BULAWAYO – Malawian opposition leader and former vice president Saulos Chilima has accused Zimbabwe’s exiled former police chief Augustine Chihuri of participating in a plot to rig Tuesday’s elections, but Chihuri’s allies denied he was in that country.
Chilima, the leader of the United Transformation Movement (UTM), claimed Zimbabwe’s former police Commissioner General – who fled his country following a military coup that ousted former President Robert Mugabe in November 2017 – was in Malawi to help the ruling Democratic Progressive Party (DPP) rig this week’s Tuesday tripartite elections.
“We are saying that Chihuri must leave our country, don’t mess our elections,” Chilima told an early morning news conference at his home in Lilongwe.
But Jonathan Moyo, a former minister in Mugabe’s government who also fled to exile, denied Chihuri was in Malawi.
“This is a lie with no legs. It won’t go anywhere. I don’t know where former CGP Chihuri is, but I know where he isn’t… I know he is not in Malawi. This I know,” Moyo said on Twitter.
Chilima claimed Chihuri was hired by the DPP government in order to train parallel police officers who will pose as legitimate officers and commit electoral fraud.
He also claimed a plot to switch ballots with already marked ballot papers.
The UTM added: “We will soon be writing Malawi Electoral Commission, elaborating these anomalies so that they can have them fixed.”

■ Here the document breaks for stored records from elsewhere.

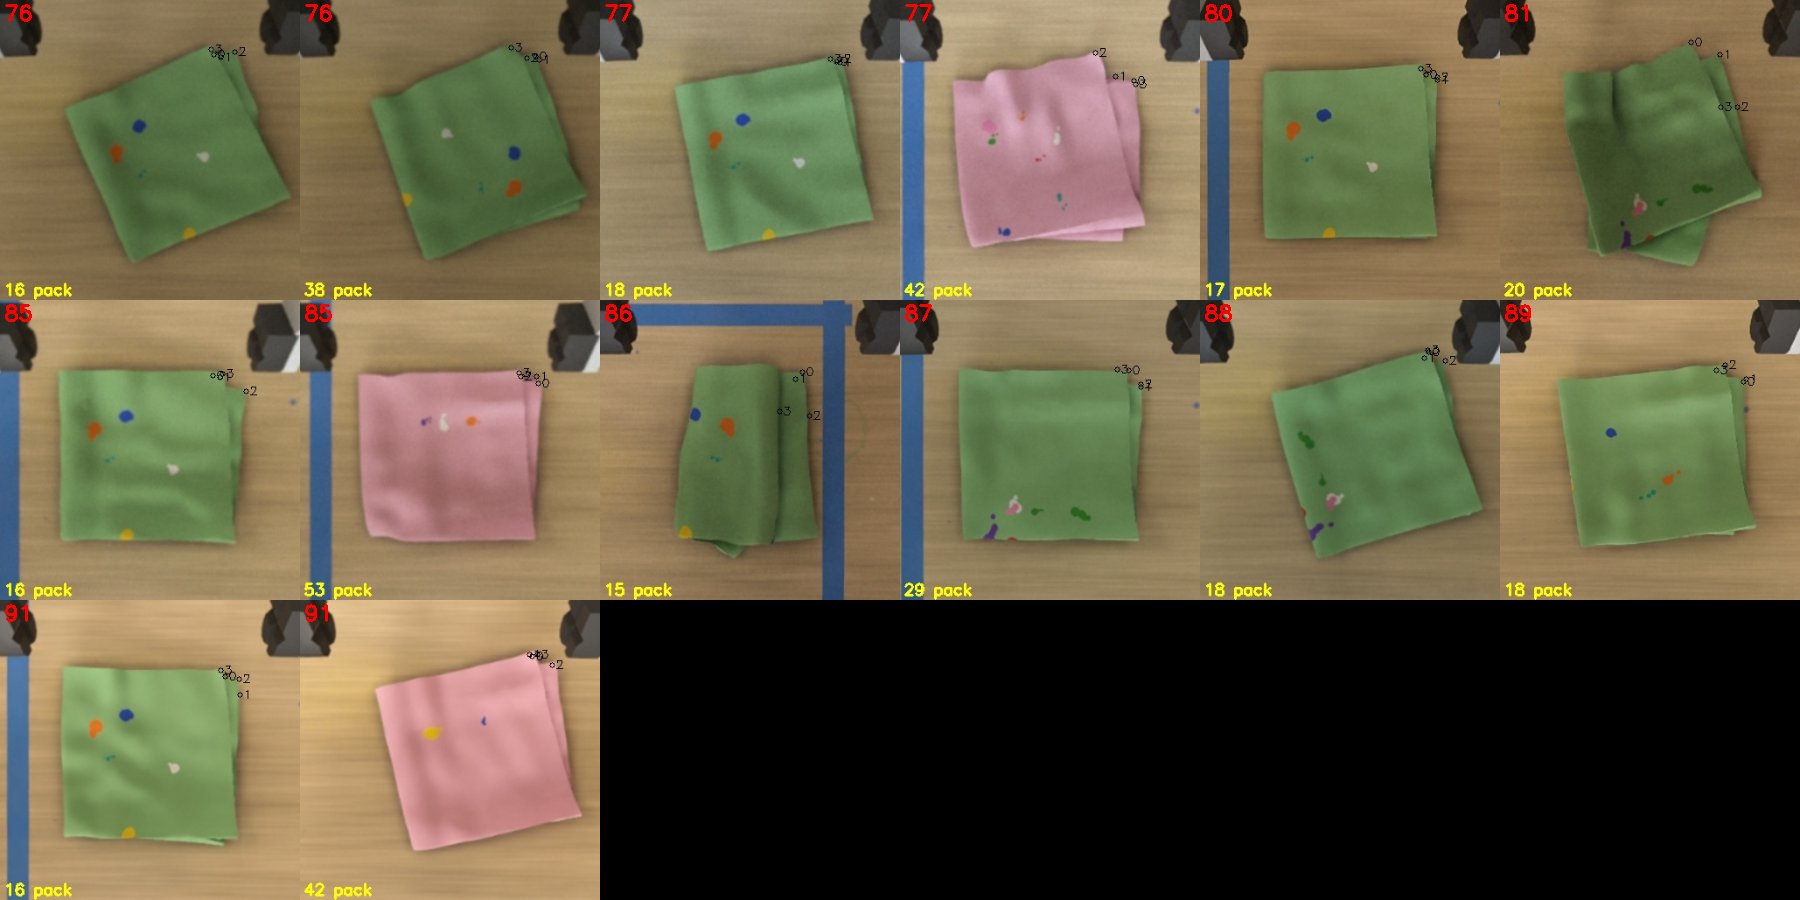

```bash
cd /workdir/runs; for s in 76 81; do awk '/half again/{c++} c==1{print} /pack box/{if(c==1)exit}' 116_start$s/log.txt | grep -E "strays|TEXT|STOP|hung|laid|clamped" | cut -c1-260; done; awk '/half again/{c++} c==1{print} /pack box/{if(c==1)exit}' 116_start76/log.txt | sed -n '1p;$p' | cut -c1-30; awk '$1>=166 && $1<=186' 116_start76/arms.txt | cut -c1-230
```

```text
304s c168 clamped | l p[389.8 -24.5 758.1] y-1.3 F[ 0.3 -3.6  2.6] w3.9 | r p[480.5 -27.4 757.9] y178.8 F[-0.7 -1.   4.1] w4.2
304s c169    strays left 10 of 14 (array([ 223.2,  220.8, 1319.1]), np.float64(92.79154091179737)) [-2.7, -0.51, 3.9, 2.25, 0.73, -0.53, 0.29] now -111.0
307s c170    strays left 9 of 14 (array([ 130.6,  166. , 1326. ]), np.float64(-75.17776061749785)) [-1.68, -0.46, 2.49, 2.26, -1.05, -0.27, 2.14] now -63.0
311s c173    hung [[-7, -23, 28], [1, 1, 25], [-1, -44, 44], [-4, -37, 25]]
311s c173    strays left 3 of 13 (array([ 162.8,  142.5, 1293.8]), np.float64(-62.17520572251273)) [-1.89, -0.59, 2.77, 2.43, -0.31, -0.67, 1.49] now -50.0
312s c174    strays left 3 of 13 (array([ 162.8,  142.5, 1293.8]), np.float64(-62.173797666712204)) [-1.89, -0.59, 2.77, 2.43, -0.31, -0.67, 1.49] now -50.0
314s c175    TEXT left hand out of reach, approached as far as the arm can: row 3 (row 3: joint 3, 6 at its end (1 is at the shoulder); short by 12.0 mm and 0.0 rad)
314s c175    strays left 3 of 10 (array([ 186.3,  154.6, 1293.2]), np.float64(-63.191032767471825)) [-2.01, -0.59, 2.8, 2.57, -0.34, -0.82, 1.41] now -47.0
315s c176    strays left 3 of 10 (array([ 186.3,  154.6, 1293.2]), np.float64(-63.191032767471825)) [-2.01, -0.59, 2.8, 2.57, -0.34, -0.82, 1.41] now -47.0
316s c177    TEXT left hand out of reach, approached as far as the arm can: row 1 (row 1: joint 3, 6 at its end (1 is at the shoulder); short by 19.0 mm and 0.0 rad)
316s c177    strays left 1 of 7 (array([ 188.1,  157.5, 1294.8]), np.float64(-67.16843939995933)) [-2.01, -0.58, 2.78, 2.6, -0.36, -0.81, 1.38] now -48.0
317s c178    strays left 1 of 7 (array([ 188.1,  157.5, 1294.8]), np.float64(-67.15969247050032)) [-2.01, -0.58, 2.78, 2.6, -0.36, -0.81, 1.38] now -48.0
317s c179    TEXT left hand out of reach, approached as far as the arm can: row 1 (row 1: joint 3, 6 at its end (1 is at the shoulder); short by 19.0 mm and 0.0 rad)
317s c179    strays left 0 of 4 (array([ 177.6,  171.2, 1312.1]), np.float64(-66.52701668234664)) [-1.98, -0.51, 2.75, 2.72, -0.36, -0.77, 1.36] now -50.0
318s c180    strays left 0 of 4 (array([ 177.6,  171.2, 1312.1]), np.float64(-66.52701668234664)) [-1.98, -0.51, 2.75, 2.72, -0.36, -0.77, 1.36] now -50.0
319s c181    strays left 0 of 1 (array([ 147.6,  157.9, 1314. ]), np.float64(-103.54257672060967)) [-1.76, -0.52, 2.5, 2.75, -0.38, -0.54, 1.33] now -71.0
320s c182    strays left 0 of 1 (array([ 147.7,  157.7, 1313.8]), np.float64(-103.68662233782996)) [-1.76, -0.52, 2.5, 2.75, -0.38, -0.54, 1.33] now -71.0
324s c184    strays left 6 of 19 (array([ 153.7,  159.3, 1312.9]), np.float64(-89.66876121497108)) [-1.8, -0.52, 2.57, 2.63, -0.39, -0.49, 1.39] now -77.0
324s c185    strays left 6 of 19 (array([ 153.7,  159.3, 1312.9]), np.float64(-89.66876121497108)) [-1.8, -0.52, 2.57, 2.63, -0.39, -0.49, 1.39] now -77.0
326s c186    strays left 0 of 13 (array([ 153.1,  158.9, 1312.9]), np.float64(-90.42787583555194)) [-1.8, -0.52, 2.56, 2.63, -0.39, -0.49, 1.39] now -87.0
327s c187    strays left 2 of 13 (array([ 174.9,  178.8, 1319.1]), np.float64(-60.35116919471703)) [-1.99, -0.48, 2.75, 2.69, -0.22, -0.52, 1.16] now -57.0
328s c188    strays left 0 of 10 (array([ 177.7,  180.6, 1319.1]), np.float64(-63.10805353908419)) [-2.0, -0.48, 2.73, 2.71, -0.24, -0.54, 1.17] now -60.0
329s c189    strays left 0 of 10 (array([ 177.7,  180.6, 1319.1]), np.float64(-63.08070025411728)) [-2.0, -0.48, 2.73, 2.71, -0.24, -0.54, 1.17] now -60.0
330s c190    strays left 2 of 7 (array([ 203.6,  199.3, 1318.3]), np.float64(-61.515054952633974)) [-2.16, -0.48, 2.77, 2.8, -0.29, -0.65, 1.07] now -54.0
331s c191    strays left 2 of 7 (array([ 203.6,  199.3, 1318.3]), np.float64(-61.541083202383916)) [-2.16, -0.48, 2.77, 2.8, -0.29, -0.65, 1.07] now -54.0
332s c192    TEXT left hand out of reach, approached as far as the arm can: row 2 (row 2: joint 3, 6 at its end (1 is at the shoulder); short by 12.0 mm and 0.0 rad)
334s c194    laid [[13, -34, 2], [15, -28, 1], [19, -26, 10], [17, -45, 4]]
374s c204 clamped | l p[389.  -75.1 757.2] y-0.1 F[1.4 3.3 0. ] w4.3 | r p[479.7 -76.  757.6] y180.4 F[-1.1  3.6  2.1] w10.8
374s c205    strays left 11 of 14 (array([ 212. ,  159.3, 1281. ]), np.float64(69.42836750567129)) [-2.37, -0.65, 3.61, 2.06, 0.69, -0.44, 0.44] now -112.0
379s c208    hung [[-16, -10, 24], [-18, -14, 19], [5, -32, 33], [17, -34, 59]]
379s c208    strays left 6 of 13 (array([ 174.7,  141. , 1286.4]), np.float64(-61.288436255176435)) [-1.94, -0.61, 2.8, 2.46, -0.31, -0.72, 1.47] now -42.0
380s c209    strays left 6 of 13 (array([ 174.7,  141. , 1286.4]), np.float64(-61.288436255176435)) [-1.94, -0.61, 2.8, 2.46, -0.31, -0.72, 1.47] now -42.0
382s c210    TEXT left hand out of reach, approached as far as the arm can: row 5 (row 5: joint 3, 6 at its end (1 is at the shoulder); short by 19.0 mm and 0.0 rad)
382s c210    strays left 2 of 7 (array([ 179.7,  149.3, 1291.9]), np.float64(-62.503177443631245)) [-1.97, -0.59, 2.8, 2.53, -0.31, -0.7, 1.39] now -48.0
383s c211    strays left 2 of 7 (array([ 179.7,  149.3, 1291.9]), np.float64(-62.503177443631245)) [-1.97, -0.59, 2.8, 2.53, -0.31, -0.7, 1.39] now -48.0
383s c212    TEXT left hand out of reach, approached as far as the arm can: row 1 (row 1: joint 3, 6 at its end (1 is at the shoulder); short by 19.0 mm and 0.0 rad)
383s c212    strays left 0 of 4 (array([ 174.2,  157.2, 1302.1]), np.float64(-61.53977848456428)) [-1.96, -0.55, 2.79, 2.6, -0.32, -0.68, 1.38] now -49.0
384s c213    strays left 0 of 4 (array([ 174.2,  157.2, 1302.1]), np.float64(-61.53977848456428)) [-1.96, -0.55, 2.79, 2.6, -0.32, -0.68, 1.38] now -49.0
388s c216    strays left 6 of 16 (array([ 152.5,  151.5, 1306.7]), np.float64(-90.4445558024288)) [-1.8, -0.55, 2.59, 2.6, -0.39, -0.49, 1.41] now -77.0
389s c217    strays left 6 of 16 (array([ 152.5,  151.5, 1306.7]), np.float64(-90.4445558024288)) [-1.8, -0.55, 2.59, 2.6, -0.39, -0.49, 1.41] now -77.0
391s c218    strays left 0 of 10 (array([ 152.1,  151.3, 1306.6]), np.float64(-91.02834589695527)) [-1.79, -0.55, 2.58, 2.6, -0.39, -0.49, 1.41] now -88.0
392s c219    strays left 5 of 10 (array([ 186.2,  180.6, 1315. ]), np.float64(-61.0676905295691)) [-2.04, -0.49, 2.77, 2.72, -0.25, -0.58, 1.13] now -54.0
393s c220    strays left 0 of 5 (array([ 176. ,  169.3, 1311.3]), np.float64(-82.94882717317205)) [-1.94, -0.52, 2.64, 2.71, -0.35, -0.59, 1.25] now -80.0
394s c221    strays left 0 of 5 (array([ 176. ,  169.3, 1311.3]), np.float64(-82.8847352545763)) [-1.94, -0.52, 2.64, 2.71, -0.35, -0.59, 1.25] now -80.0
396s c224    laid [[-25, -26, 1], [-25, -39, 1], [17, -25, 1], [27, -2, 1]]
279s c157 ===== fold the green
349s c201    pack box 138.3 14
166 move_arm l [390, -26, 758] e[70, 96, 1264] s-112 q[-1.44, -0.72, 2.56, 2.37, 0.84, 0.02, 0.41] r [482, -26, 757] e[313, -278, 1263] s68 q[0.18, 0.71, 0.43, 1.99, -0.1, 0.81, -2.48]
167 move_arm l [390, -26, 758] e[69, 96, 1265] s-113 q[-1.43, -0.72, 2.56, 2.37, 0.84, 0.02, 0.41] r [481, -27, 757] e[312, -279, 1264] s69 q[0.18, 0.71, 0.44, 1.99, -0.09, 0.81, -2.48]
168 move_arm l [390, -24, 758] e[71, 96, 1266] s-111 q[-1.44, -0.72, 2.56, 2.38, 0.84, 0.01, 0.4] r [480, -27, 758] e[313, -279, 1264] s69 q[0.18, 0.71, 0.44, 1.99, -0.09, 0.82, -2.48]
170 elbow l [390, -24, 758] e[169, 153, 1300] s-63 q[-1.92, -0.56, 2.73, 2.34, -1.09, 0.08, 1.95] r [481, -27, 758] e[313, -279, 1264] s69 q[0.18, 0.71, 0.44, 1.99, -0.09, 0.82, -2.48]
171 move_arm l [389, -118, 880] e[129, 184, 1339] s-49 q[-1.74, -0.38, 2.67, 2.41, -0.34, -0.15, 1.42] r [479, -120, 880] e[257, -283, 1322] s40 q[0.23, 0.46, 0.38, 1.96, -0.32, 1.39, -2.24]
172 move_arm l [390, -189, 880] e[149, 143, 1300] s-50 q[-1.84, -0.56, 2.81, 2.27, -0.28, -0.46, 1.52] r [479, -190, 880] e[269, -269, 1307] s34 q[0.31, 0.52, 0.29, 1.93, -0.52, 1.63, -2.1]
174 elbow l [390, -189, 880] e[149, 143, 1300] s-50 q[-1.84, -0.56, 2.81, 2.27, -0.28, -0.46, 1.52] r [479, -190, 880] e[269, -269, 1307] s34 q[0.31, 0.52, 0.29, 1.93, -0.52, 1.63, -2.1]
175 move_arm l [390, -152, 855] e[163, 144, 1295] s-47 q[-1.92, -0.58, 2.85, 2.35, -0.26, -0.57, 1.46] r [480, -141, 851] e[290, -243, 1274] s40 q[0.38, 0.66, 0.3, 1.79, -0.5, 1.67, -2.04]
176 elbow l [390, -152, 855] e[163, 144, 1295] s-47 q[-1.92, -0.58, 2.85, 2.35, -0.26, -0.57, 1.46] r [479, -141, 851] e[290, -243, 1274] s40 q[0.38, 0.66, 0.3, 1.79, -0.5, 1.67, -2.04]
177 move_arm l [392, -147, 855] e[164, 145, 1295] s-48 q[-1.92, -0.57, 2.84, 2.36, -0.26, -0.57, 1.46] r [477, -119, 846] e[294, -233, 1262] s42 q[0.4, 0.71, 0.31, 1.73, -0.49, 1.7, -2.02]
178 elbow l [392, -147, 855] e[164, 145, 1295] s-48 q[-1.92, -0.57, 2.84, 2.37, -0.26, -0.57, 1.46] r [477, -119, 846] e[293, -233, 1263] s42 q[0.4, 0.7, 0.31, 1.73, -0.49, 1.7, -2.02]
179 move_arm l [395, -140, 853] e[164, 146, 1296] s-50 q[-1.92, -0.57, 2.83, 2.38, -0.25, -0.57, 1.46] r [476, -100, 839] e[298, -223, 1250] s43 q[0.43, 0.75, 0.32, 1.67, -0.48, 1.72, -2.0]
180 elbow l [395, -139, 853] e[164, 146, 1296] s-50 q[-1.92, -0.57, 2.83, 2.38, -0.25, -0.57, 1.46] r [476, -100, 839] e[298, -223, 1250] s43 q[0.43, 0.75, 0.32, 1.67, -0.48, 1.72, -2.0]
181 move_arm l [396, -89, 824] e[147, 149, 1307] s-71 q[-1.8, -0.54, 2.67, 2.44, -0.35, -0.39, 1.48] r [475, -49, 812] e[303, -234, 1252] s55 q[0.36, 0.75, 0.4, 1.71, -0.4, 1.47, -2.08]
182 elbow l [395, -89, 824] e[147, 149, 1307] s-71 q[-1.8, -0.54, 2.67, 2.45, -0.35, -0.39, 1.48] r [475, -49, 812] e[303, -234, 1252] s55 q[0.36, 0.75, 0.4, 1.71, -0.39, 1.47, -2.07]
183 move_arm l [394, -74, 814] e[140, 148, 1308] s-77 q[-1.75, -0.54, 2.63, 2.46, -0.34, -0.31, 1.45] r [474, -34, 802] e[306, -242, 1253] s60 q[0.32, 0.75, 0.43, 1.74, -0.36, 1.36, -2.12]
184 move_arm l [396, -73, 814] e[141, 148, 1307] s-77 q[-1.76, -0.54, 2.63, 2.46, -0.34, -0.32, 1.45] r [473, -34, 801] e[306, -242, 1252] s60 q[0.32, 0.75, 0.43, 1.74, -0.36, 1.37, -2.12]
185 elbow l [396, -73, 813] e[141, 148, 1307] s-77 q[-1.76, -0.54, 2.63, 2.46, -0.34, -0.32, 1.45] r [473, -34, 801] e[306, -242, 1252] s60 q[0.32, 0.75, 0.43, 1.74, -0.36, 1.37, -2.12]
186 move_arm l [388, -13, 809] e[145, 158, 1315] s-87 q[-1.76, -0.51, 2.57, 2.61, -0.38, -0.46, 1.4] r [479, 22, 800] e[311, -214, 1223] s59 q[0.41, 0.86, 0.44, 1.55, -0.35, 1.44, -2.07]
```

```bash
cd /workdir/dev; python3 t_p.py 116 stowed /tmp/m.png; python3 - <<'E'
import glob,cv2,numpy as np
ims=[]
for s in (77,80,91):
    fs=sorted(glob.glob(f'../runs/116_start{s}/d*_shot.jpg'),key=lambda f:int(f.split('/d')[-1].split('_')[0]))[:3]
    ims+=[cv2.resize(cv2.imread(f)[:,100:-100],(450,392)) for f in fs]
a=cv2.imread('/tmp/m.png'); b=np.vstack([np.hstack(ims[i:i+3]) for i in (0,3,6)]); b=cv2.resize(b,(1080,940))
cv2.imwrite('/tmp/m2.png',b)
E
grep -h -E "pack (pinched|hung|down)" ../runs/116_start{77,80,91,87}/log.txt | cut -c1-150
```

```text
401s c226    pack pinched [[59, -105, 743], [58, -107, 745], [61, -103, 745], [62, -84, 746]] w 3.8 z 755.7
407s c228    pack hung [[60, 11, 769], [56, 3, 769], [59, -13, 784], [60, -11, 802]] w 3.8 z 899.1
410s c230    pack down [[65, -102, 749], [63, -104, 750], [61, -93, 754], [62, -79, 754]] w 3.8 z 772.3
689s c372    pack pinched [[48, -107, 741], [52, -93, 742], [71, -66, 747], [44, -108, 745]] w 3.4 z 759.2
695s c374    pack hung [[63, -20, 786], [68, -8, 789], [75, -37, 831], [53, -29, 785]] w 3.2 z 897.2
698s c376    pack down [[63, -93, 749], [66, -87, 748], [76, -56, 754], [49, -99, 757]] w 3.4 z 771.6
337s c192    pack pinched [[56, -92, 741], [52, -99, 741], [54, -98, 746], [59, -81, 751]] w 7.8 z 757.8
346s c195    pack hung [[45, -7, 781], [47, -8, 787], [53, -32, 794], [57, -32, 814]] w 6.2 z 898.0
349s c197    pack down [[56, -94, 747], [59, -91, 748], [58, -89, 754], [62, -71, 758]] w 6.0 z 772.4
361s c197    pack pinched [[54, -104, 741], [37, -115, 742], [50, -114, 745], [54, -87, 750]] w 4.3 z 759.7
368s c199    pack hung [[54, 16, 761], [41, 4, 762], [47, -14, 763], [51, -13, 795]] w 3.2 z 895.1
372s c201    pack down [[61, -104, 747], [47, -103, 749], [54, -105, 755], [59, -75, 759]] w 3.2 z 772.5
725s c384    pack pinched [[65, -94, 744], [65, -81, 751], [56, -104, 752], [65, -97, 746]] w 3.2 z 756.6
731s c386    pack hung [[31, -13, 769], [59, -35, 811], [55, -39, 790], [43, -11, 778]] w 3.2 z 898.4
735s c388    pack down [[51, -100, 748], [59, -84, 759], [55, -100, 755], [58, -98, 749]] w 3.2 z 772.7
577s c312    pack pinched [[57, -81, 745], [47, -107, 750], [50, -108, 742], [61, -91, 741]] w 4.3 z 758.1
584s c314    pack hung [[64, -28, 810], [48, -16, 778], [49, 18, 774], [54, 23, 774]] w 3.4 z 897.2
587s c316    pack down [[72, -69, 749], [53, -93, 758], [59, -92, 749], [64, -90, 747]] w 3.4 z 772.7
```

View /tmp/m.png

Chilima, 46, quit President Peter Mutharika’s party to form the UTM, while staying on as vice president.
The other two contenders for the presidency are Lazarus Chakwera, head of the main opposition Malawi Congress Party (MCP) who has the backing of former President Joyce Banda and Atupele Muluzi, who was health minister in Mutharika’s government and is the son of former Malawi president Bakili Muluzi.